Sur les marchés aftermarket émergents, connaître le nom du véhicule n'est souvent que le début d'une décision d'approvisionnement.
Un besoin Toyota Hilux, par exemple, peut contenir plusieurs générations, moteurs, configurations de carrosserie et familles de références. Le même principe s'applique à Isuzu D-MAX, Isuzu NPR, Isuzu NKR et Toyota Hiace.
Le problème pratique n'est donc pas simplement de trouver un produit qui sonne de façon similaire. C'est d'établir si la référence appartient à l'application prévue.
Les noms de véhicules sont utiles, mais incomplets
Une demande de produit peut commencer par un nom de modèle, mais un approvisionnement professionnel a normalement besoin de davantage d'informations.
Selon la pièce, les champs utiles peuvent comprendre :
- modèle et génération ;
- plage de production ou d'année-modèle ;
- moteur ;
- configuration de carrosserie ou de châssis ;
- numéro OE ;
- côté ou position ;
- exigences LHD ou RHD ;
- et toute note d'application propre au client.
Tous les champs ne sont pas requis pour chaque pièce.
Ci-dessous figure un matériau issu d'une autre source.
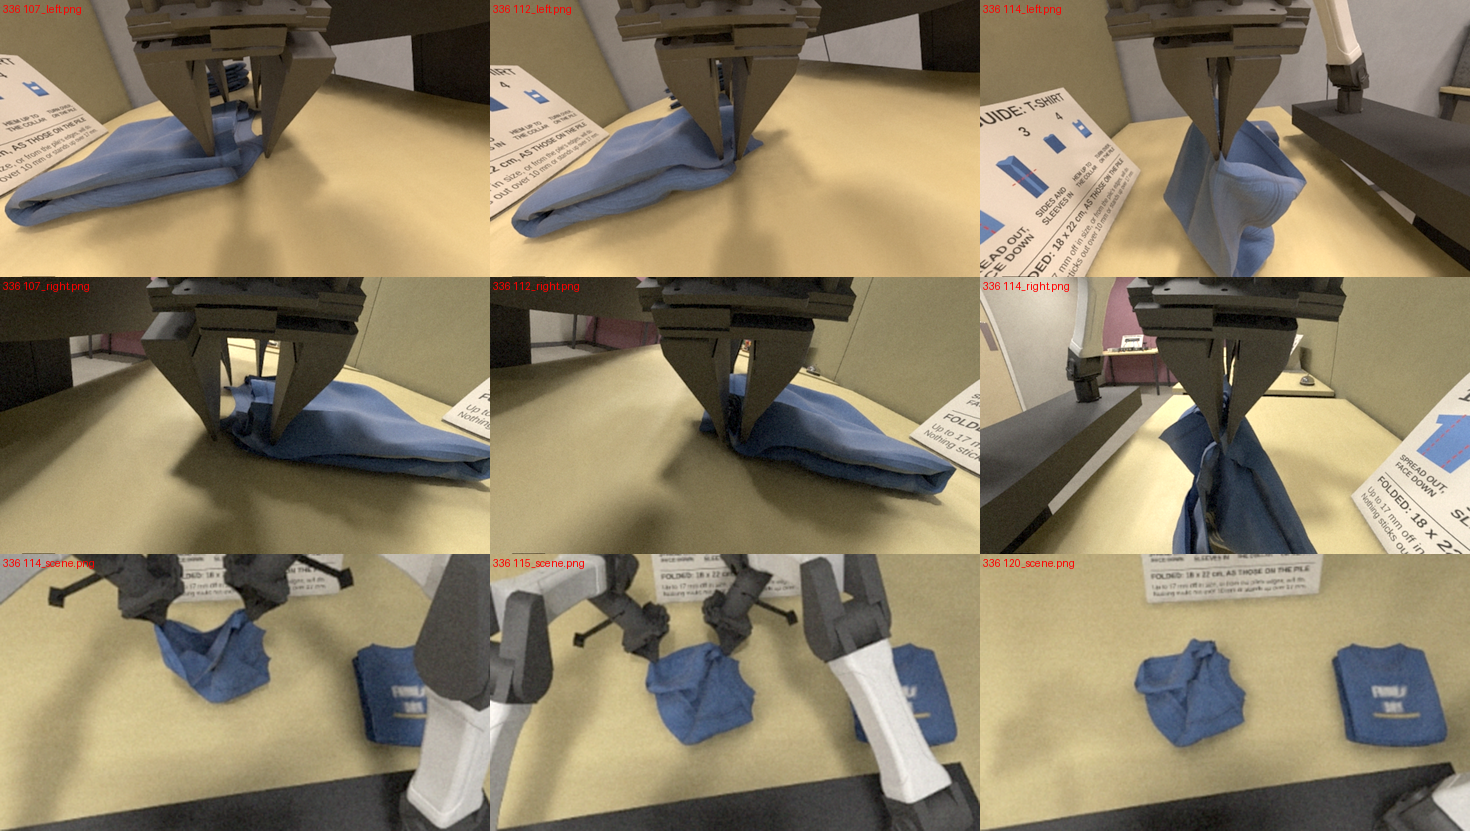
L'objectif est de conserver assez de contexte d'application pour éviter de traiter des noms de produits proches comme une preuve d'interchangeabilité.
Les numéros OE fournissent une couche de référence plus solide
Les noms de produits sont souvent larges. Un numéro OE peut fournir un identifiant beaucoup plus précis, même s'il doit encore être contrôlé par rapport à l'application prévue.
Le propre catalogue Toyota Hilux de DEAUTO montre la raison pratique de cette approche : le catalogue contient plusieurs références Hilux sur différents composants et applications. Un nom de modèle seul n'identifie pas de façon unique le produit requis.
La preuve interne de catalogue doit servir à démontrer la couverture des références, et non à affirmer que chaque référence listée est interchangeable.
Les marchés émergents rendent la discipline d'application particulièrement importante
Les recherches de UNEP montrent que le commerce de véhicules d'occasion est une part majeure de l'offre de véhicules sur de nombreux marchés en développement. Son étude mondiale de 2020 a constaté que 80 % des véhicules légers d'occasion exportés sur la période 2015–2018 allaient vers des pays à revenu faible et intermédiaire, l'Afrique recevant la plus grande part régionale dans l'étude.
Source : UNEP, “Used Vehicles and the Environment.”
Cela crée un environnement de marché où la population de véhicules peut contenir un mélange de générations et de configurations importées. Il est donc risqué de présumer que le catalogue le plus récent ou le modèle du marché actuel est le seul ensemble de références pertinent.
Les données d'application transforment une liste de pièces en un besoin d'approvisionnement
Prenons un acheteur qui envoie une liste contenant :
- « pièces de frein Hilux »
- « suspension D-MAX »
- « embrayage NPR »
- « pièces de carrosserie Hiace »
Une équipe d'approvisionnement doit encore établir ce que chaque ligne signifie réellement.
Le meilleur processus est :
Demande → normaliser → identifier l'application → recouper → vérifier → approvisionner
Ce n'est pas une bureaucratie inutile. C'est ce qui empêche une correspondance produit d'apparence plausible de devenir une erreur de montage.
Le principe d'achat
Les données d'application sont le pont entre les informations véhicule et les informations produit.
Pour les distributeurs qui travaillent des pièces pick-up et LCV japonaises, ce pont devient de plus en plus important à mesure que le parc installé contient plusieurs générations et que les clients consolident des besoins sur plusieurs catégories.
L'objectif n'est pas de collecter le nombre maximal de références. C'est de conserver assez d'informations structurées pour identifier la bonne référence pour la bonne application.
C'est le fondement d'un approvisionnement aftermarket reproductible.